13 Provided a mechanism to transfer all property held by the United States Government as ceded by Spain to the newly established government of Puerto Rico upon its establishment.

14 Established that the statutes of the United States would apply if applicable to the citizens of Puerto Rico with the exception of internal revenue laws.

15 Enabled the newly formed government to amend or repeal any law that was implemented in the course of the transition.

16 Established a judicial system similar to that of the United States and provided that all government officials take an oath to support both the constitution of the United States and the laws of Puerto Rico.

17 Established a chief executive with the title of governor who is appointed by the President of the United States with the advice and consent of the United States Senate for a term of four years.

18 Established an executive council for the Governor of Puerto Rico that is appointed by the President of the United States with the advice and consent of the United States Senate for a term of four years.

27 Established a bicameral legislative body with one house consisting of the executive council as established in 18 and the other consisting of 35 elected members serving a term of two years. The territory was to be split into seven districts.

28,29 Provided for the general election of members of the legislative body.

30 Established the requirements for office in the legislative body.

31 Defined the mechanisms by which bills become law. A bill can be proposed in either house but must be passed by a majority vote in both houses to become a law. A bill that is passed by both houses is presented to the Governor for his signature. Upon the signature of the governor, the bill becomes law. If the governor does not sign the bill or vetoes it, the legislature can override the veto with a 2/3rd majority vote. Requires that all bills passed by the legislative body be reported to the United States Congress and enables the United States Congress to annul them.

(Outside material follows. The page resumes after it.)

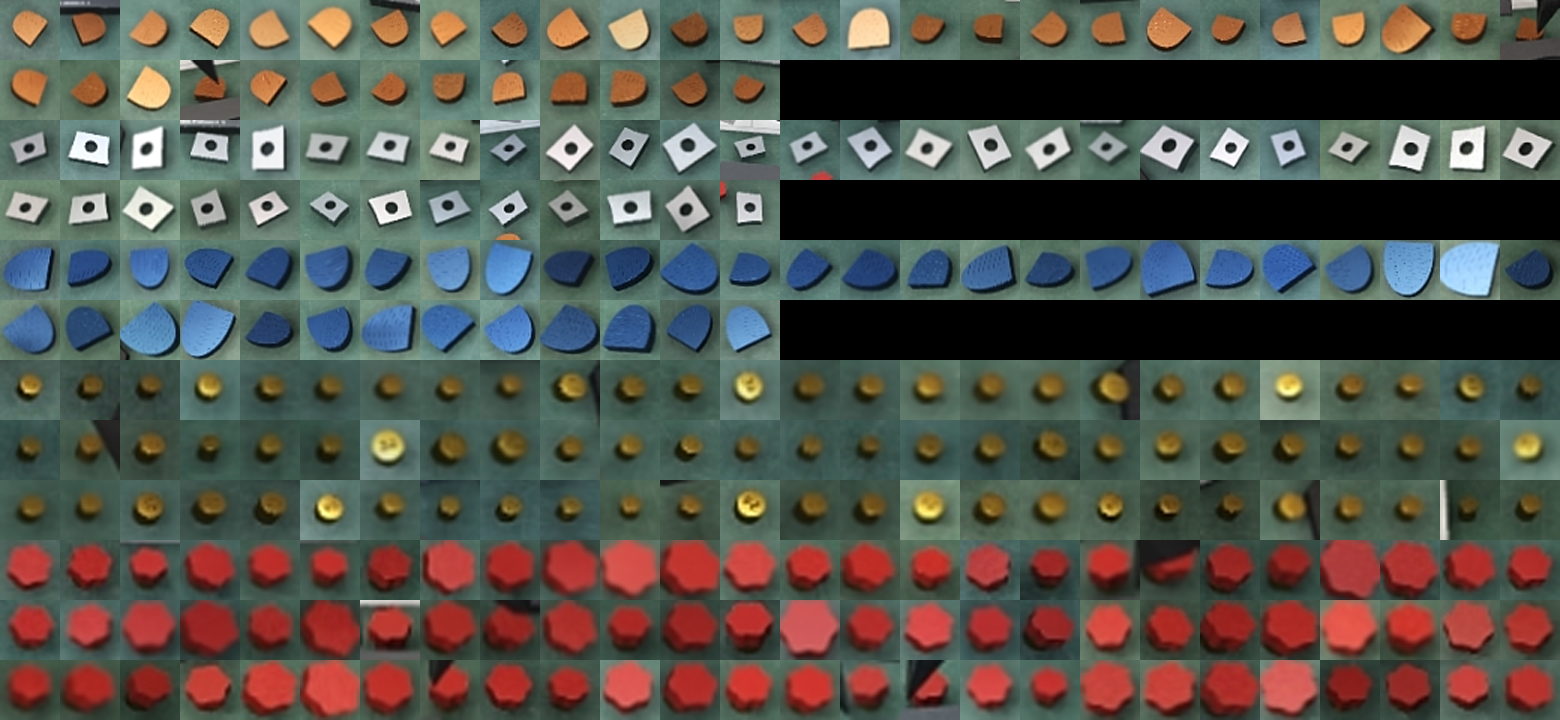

33 Provided for the transition of then existing court system unto the official court system. Provided for the nomination of the chief justice by the President of the United States with the advice and consent of the United States Senate.

34 Created the United States District of Puerto Rico and established a district judge to be appointed by the President of the United States with the advice and consent of the United States Senate for a term of four years.

38 Prevented export duties from being levied and collected. Provided that the legislative body may implement taxes for the general purposes of government, protecting the public credit, and reimbursing the United States government for funds expended out of the emergency fund of the War Department for relief of the industrial situation caused by the hurricane of August 8, 1899. Prevented the government of Puerto Rico and all of its municipalities from entering into debt in excess of seven percent of the aggregate tax value of its property.

39 Created the position of Resident Commissioner to the United States with a term of two years.

40 Created a three-member commission consisting of three citizens of Puerto Rico and appointed by the President of the United States with the advice and consent of the United States Senate. The commission was tasked to compile and revise the laws of Puerto Rico as well as the codes of procedure and systems of municipal government to provide for "a simple, harmonious, and economical government", establish justice and secure its prompt and efficient administration, inaugurate a general system of education and public instruction, provide buildings and funds therefore, equalize and simplify taxation and all the methods of raising revenue, and make all other provisions that may be necessary to secure and extend the benefits of a republican form of government to all the inhabitants of Puerto Rico. The final report of this committee was to be presented to the United States Congress within a year of the passing of the act.